On the Rivera show, the case for conspiracy in the murder of John F. Kennedy was supported by all the other guests. The only dissenter was Belin. 

Yet, this one man blew away all the other pro-conspiracy guests and their “theories”. This included the notorious Dr. Cyril Wecht, a Pennsylvania coroner who carried out a “demonstration” of the “impossibility” of one bullet causing the injuries to both the president and Governor John Connolly, who was riding in the limousine in front of John Kennedy. 

This is the so-called “magic bullet”, which according to Dr. Wecht on the Geraldo show, had to “stop in the mid-air – twice” in order to have injured JFK and Governor Connolly in the way recorded by pathologists and medical staff (Connolly survived his injuries and went on to run for the U.S. presidency himself in 1980). 

But in fact, the president and governor were not situated in the limousine in the way depicted in the Geraldo program (as in most live or illustrated “demonstrations” of the event). 

John Connolly was sitting not “in the front seat” of the vehicle (as described by Rivera), but in another, removable seat that extended from the side of the limousine, and was thus several inches lower than the president. 

One of the surprises for me in visiting Dealey Plaza, a place I had seen many, many times in photos and on film, was that Elm street, the roadway on which the actual assassination took place, proceeds on a significant incline after Houston street, from which the presidential took a hard left in front of the Texas Schoolbook Depository, from where the fatal shots were fired. 

This feature of Dealey Plaza is really not evident in images from the fatal day, nor afterward.
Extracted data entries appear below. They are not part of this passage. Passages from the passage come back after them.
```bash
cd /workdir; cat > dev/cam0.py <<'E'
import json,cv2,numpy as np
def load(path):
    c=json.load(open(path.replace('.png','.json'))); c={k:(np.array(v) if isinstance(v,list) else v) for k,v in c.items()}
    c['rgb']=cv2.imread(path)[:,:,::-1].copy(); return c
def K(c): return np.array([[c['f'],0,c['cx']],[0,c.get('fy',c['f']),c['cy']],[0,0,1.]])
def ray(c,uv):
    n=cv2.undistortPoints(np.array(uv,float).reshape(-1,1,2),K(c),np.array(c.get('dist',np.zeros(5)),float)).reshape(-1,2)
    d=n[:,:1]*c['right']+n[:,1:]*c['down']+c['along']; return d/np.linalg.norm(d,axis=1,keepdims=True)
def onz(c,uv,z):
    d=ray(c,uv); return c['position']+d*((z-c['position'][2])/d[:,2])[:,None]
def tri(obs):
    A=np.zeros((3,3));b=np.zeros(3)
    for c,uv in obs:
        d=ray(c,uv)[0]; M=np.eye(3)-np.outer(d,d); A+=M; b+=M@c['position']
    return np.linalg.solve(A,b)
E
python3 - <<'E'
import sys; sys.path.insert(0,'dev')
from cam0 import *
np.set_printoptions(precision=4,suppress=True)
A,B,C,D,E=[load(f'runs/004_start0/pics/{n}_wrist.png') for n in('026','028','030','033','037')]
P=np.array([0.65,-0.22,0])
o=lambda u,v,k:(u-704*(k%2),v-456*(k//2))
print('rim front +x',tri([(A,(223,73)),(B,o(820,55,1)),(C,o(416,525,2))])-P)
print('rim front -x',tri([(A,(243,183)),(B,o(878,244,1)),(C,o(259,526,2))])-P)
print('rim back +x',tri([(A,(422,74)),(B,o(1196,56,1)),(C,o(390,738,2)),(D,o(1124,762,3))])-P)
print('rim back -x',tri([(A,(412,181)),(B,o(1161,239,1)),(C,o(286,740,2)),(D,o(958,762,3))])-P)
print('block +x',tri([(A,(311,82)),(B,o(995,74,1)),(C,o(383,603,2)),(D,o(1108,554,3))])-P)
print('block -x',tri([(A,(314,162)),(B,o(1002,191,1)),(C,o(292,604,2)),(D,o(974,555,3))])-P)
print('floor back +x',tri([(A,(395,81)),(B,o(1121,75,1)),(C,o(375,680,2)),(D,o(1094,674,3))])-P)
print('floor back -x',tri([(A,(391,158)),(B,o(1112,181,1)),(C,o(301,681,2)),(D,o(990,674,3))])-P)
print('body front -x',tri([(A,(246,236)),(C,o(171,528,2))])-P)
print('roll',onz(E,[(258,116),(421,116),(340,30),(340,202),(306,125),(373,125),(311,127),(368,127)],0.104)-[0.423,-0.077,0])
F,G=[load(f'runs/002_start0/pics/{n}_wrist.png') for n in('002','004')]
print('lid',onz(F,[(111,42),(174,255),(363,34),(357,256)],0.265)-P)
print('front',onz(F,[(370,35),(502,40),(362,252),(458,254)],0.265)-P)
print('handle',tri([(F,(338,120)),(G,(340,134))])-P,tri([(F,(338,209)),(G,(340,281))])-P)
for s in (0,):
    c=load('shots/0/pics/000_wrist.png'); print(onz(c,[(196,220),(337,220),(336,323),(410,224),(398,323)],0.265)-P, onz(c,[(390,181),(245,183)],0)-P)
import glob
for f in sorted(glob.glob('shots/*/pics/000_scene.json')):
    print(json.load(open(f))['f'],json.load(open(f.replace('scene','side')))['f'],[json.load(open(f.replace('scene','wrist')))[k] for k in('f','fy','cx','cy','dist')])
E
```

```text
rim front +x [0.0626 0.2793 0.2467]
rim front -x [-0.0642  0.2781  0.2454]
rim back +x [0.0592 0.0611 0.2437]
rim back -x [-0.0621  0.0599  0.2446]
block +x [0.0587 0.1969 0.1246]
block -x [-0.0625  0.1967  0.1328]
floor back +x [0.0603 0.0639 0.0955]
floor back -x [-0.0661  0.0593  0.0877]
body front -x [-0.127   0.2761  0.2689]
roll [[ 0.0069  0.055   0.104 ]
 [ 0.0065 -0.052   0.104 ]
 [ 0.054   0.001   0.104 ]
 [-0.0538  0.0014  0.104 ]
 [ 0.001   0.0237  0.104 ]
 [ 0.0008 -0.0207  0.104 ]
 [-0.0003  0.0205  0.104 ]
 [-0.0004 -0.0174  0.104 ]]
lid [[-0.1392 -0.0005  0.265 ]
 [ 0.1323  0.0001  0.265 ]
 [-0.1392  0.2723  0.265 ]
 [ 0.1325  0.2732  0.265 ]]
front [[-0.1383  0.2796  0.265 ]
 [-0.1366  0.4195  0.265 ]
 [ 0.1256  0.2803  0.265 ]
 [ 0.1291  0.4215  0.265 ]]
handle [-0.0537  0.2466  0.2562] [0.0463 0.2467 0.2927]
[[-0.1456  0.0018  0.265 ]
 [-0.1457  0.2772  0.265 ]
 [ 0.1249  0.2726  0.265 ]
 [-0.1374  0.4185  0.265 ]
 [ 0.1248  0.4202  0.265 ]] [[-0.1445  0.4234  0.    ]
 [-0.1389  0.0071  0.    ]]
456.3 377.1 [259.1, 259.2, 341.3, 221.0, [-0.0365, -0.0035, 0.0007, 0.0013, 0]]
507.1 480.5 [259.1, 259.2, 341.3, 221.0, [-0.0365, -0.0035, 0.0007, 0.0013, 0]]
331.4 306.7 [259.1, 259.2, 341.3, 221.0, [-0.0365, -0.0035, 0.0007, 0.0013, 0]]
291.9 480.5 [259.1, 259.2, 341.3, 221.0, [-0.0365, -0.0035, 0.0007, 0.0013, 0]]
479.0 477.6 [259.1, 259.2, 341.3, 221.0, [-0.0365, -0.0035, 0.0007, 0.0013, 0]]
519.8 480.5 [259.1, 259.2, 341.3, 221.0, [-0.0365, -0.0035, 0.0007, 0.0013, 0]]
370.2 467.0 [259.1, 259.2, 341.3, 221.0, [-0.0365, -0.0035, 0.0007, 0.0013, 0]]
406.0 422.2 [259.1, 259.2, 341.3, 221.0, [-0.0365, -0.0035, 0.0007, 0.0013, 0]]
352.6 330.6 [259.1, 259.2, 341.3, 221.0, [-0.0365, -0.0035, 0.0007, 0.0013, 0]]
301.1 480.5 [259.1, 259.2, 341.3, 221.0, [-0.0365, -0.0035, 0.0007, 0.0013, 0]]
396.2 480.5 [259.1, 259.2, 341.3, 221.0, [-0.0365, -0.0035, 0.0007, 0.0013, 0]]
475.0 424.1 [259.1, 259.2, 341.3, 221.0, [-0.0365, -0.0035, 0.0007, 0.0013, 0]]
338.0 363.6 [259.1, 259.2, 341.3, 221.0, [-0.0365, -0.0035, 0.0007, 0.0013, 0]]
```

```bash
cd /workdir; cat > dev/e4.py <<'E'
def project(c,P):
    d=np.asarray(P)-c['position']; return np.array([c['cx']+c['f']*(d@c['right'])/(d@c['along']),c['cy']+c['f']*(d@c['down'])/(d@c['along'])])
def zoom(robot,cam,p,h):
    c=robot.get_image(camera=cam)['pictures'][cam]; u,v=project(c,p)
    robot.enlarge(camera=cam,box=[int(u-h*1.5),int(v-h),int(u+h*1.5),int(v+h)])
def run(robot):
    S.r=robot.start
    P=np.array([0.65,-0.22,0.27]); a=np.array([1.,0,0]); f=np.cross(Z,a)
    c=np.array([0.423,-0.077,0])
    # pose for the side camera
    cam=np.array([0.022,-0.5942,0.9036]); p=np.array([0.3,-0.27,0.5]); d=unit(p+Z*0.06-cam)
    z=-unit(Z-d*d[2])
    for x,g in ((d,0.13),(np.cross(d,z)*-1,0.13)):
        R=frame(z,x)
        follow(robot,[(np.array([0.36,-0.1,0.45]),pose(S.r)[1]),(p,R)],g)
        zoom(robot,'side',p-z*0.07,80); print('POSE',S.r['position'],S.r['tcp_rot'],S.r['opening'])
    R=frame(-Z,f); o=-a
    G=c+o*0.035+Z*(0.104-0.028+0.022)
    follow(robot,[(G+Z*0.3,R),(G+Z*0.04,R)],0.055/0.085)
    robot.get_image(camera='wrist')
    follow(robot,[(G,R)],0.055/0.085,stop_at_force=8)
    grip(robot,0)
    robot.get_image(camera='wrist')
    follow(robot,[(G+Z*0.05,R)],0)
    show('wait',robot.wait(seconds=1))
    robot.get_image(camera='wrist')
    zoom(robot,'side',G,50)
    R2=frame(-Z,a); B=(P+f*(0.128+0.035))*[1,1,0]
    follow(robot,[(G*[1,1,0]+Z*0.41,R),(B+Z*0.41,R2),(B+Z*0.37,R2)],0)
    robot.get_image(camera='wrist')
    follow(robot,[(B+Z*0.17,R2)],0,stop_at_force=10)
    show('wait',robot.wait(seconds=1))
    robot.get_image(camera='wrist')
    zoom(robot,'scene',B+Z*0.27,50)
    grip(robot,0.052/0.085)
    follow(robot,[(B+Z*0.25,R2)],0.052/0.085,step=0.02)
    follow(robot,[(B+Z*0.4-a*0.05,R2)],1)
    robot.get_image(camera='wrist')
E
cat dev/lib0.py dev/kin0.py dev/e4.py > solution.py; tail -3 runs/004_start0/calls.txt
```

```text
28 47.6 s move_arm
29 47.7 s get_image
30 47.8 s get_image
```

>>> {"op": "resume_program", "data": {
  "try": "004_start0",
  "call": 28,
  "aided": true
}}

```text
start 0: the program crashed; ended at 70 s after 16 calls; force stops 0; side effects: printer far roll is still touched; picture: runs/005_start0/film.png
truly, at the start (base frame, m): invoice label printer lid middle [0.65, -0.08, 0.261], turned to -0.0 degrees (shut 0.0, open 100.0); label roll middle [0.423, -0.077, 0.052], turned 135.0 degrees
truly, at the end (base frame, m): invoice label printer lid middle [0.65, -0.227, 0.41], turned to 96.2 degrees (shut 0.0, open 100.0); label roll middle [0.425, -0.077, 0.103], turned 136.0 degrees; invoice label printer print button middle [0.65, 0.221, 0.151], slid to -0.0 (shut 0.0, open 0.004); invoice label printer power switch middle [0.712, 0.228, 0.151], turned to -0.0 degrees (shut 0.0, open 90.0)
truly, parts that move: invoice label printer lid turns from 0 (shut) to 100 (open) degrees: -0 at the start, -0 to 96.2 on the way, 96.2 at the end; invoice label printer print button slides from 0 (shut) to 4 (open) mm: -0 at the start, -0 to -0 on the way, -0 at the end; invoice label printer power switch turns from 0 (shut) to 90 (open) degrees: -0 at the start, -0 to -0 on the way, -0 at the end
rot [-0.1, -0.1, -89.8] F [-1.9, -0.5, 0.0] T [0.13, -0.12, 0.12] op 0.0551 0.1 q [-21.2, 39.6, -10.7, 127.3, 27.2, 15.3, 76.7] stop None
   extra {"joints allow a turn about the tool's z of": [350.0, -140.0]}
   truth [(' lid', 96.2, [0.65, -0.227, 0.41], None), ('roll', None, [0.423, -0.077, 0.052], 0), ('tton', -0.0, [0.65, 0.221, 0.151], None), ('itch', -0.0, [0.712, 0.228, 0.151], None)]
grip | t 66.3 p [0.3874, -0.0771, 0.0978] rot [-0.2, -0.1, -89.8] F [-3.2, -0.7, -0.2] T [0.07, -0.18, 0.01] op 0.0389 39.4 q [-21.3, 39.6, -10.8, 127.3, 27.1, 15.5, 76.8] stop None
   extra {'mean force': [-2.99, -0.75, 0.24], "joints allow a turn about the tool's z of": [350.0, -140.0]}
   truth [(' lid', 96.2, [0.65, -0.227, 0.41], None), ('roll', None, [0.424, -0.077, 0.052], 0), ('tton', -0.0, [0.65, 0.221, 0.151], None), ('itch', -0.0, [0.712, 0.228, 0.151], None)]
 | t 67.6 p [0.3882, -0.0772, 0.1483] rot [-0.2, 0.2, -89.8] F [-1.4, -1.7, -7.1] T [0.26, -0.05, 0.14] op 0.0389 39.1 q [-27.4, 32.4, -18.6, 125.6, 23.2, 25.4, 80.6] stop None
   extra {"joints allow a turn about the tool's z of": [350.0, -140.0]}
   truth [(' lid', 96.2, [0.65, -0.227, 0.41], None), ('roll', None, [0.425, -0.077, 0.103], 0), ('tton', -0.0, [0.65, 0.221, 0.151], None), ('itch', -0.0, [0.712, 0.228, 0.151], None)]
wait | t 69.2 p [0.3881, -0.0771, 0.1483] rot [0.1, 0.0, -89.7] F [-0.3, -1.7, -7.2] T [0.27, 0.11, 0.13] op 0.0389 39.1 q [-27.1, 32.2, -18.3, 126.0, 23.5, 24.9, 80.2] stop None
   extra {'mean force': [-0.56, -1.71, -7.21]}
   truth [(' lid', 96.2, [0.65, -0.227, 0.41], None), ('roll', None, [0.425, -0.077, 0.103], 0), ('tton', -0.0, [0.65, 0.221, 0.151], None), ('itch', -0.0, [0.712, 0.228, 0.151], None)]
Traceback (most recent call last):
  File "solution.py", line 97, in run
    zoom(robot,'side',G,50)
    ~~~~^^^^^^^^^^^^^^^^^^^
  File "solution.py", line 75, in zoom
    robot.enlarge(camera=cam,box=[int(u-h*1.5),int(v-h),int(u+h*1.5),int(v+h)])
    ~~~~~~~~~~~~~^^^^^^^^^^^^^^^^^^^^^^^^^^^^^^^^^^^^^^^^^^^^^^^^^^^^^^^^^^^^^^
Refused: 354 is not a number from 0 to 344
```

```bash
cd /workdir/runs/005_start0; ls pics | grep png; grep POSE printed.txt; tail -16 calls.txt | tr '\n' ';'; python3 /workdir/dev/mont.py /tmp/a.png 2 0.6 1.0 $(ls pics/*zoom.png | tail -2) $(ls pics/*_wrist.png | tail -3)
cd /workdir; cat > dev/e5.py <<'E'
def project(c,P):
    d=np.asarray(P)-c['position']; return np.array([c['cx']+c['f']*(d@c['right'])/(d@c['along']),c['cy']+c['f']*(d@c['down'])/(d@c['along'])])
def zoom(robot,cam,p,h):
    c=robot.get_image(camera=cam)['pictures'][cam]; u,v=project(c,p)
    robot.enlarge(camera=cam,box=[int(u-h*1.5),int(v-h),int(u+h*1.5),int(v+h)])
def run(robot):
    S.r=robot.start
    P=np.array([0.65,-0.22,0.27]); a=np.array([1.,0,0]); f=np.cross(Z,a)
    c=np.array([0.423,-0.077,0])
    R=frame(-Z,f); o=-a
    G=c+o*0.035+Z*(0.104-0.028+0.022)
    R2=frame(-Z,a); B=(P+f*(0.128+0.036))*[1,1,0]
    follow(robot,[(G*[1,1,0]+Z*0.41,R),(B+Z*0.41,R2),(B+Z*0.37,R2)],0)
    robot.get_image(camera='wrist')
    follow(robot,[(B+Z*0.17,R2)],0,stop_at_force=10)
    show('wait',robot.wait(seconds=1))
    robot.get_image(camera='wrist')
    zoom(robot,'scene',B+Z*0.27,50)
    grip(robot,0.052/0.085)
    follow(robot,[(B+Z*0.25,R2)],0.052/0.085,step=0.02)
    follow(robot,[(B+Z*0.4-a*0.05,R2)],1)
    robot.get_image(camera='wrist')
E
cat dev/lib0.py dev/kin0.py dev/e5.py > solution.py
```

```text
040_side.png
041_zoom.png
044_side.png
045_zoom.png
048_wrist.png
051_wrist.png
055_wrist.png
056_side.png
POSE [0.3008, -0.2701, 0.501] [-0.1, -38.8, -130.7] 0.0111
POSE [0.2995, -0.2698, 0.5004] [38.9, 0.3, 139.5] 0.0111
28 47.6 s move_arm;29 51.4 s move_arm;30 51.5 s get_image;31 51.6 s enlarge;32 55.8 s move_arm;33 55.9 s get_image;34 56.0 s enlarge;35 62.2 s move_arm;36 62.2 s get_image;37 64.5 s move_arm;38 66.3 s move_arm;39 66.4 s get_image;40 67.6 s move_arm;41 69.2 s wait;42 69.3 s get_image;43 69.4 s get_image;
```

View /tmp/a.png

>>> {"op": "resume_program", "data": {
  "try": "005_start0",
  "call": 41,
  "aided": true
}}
But Governor Connolly must have been situated much lower President Kennedy in the vehicle as the shots were fired, which means the “single-bullet theory” is be the probable scenario for the wounds caused to both men. 


View of Elm Street looking toward railway bridge, now apparently used by commuter tram.
Photo: RB Glennie.


On the other hand, I don't expect anyone will be convinced one way or the other by my words, not least the people I came across in Dealey Plaza on my visit. 

That day, near the “grassy knoll” area where a second assassin allegedly shot the president from the front, there were a group of people whom I took to be a family on vacation. 

The father was expounding on all the “unbelievable” things that needed to have occurred for Schoolbook Depository Employee Lee Harvey Oswald to have acted alone in the killing of John F. Kennedy: that he “didn’t have enough time” to fire all the shots; that he made his way from the sixth-floor sniper’s nest to a lunchroom several floors below without anyone seeing him; that he left his workplace and made his way to the Texas theatre where he was apprehended by police, in twelve minutes “when it could not have been reached on foot in less than sixteen minutes”, and so on. 

Earlier, at the corner of Elm and Houston streets, almost directly below the window where Oswald shot Kennedy, I was approached by a rather slovenly looking man who said he was from Florida. 

He said that, he too was visiting Dealey Plaza for the first time. 

I didn’t tell him my beliefs about the assassination, but he clearly thought that were was a conspiracy in the murder, as well. 

“I’ve just been under that bridge”, the Floridian said, referring to the railway crossing marking the border of Dealey Plaza, where Elm street ends. 

“I saw a bullet hole there”, he went on. “I betcha it came from the second gunman,” speaking of yet another second gunman that was allegedly situated on the rail-bridge itself, or else within the underpass where the presidential limousine went on the way to Parkland hospital. 

He remained convinced of this, in spite of my objection that the assassination occurred more than half a century ago, and that there could have been dozens or hundreds of shootings in that place, in the meantime. “The bullet hole looks like it was fifty years old”, he retorted.